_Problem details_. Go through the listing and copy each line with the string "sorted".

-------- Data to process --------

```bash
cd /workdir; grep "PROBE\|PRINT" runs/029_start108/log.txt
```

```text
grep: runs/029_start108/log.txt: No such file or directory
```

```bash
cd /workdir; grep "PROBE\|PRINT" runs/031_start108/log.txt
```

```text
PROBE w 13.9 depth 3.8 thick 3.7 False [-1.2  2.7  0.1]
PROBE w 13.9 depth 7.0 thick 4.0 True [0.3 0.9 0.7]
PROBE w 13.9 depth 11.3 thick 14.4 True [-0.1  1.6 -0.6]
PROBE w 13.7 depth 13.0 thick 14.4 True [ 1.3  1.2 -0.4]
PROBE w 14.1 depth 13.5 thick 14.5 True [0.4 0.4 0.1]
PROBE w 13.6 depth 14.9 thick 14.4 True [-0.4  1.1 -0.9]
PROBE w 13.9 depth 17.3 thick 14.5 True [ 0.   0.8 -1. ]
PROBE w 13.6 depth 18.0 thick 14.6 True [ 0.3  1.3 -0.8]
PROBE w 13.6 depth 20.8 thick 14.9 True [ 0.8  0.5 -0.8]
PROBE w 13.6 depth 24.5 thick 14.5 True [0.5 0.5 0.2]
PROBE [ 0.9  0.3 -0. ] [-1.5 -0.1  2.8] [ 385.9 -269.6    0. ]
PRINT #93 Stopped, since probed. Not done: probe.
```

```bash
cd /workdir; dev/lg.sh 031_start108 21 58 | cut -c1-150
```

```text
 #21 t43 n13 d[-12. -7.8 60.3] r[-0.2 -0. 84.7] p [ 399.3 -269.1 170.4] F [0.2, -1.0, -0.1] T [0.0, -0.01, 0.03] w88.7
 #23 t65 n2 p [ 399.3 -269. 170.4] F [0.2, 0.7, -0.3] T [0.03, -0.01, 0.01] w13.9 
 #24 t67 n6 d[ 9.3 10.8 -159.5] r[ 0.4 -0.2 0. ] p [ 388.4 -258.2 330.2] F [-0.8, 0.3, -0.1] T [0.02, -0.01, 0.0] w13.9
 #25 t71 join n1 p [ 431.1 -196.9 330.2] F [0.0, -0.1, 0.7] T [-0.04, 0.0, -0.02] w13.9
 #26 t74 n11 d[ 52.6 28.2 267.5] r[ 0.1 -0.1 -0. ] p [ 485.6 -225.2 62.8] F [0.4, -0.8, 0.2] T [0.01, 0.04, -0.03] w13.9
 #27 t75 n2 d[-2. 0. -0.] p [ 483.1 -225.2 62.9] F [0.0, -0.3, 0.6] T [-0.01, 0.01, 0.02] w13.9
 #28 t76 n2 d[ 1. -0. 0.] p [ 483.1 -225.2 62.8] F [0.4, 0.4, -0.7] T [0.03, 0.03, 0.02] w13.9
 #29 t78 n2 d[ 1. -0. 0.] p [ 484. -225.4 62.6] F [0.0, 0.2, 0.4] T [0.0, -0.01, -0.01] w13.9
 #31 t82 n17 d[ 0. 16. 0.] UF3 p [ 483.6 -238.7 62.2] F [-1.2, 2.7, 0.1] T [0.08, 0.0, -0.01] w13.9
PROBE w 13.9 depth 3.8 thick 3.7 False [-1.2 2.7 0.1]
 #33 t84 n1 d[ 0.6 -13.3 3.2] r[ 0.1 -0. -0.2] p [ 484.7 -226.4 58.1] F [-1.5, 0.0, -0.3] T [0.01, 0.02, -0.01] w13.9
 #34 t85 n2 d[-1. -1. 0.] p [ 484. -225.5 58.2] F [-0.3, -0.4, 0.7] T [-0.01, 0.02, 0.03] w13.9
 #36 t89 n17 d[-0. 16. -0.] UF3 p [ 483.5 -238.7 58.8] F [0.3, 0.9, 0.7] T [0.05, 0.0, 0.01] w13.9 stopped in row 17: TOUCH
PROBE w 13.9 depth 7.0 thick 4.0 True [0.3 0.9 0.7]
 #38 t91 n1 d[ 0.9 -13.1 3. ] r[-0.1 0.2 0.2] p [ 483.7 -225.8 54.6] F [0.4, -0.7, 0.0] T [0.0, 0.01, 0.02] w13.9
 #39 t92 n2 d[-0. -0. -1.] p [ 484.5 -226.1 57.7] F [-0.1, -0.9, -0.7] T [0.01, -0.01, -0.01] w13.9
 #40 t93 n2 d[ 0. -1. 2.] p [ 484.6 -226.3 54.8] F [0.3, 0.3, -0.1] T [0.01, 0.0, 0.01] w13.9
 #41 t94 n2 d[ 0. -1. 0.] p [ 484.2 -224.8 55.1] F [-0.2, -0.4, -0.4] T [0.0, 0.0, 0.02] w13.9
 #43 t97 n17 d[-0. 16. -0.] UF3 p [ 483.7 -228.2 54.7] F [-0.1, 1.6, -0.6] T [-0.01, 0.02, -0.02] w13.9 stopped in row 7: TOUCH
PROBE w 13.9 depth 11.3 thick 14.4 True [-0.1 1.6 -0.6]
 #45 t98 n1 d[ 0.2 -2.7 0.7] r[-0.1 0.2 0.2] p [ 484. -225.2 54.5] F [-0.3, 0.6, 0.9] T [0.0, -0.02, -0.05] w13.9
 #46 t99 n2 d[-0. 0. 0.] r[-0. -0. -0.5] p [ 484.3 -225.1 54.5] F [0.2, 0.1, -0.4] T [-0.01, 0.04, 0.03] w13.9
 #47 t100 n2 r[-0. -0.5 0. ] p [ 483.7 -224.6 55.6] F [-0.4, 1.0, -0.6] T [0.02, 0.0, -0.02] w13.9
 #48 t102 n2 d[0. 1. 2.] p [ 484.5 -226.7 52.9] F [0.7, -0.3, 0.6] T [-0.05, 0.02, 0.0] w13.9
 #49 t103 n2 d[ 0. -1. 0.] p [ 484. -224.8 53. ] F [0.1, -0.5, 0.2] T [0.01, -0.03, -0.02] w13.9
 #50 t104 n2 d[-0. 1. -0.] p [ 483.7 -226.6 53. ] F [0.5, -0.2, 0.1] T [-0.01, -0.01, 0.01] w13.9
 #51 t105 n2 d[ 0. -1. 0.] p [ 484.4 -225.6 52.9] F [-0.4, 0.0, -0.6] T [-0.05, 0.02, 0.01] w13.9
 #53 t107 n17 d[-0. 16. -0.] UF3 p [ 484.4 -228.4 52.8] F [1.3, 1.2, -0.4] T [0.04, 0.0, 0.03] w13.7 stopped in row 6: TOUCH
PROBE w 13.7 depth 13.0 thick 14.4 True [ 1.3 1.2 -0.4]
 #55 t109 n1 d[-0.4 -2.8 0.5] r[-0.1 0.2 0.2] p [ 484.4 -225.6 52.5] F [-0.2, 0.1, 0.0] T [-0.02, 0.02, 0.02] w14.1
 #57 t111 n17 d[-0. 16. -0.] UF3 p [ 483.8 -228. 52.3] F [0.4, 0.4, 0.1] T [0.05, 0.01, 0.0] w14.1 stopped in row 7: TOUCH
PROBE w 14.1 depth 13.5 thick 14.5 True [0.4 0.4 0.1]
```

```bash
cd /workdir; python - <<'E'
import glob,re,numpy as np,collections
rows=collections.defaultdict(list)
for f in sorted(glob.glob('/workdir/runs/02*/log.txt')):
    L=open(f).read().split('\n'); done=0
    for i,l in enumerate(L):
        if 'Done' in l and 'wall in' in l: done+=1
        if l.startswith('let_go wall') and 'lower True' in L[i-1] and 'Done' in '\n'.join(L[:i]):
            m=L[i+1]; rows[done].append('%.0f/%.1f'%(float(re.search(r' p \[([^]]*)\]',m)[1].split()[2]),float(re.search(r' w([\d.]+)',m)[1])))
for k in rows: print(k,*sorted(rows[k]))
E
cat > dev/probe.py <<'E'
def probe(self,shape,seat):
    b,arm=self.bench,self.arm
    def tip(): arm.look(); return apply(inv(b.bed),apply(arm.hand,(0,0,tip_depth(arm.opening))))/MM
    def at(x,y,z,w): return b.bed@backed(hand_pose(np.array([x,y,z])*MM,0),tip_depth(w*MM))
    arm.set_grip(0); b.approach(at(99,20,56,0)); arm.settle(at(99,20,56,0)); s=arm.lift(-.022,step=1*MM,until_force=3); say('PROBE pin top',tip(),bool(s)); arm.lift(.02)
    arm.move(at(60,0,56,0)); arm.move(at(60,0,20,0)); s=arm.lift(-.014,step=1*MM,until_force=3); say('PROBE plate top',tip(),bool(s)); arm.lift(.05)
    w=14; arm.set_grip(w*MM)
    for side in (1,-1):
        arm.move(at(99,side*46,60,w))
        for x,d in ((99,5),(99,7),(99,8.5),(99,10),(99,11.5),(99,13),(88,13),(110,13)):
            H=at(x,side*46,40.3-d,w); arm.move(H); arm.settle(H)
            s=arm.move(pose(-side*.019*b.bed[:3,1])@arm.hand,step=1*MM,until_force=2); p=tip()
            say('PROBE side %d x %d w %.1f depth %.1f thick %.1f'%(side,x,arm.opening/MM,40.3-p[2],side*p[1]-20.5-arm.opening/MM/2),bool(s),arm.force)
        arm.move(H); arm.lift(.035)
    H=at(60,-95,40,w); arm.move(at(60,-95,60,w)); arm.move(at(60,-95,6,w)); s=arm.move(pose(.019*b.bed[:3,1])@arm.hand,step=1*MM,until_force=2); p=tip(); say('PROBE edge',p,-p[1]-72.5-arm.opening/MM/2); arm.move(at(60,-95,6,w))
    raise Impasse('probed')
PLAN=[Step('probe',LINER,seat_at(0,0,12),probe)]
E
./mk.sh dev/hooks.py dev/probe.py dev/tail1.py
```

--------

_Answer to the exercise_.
for f in sorted(glob.glob('/workdir/runs/02*/log.txt')):
for k in rows: print(k,*sorted(rows[k]))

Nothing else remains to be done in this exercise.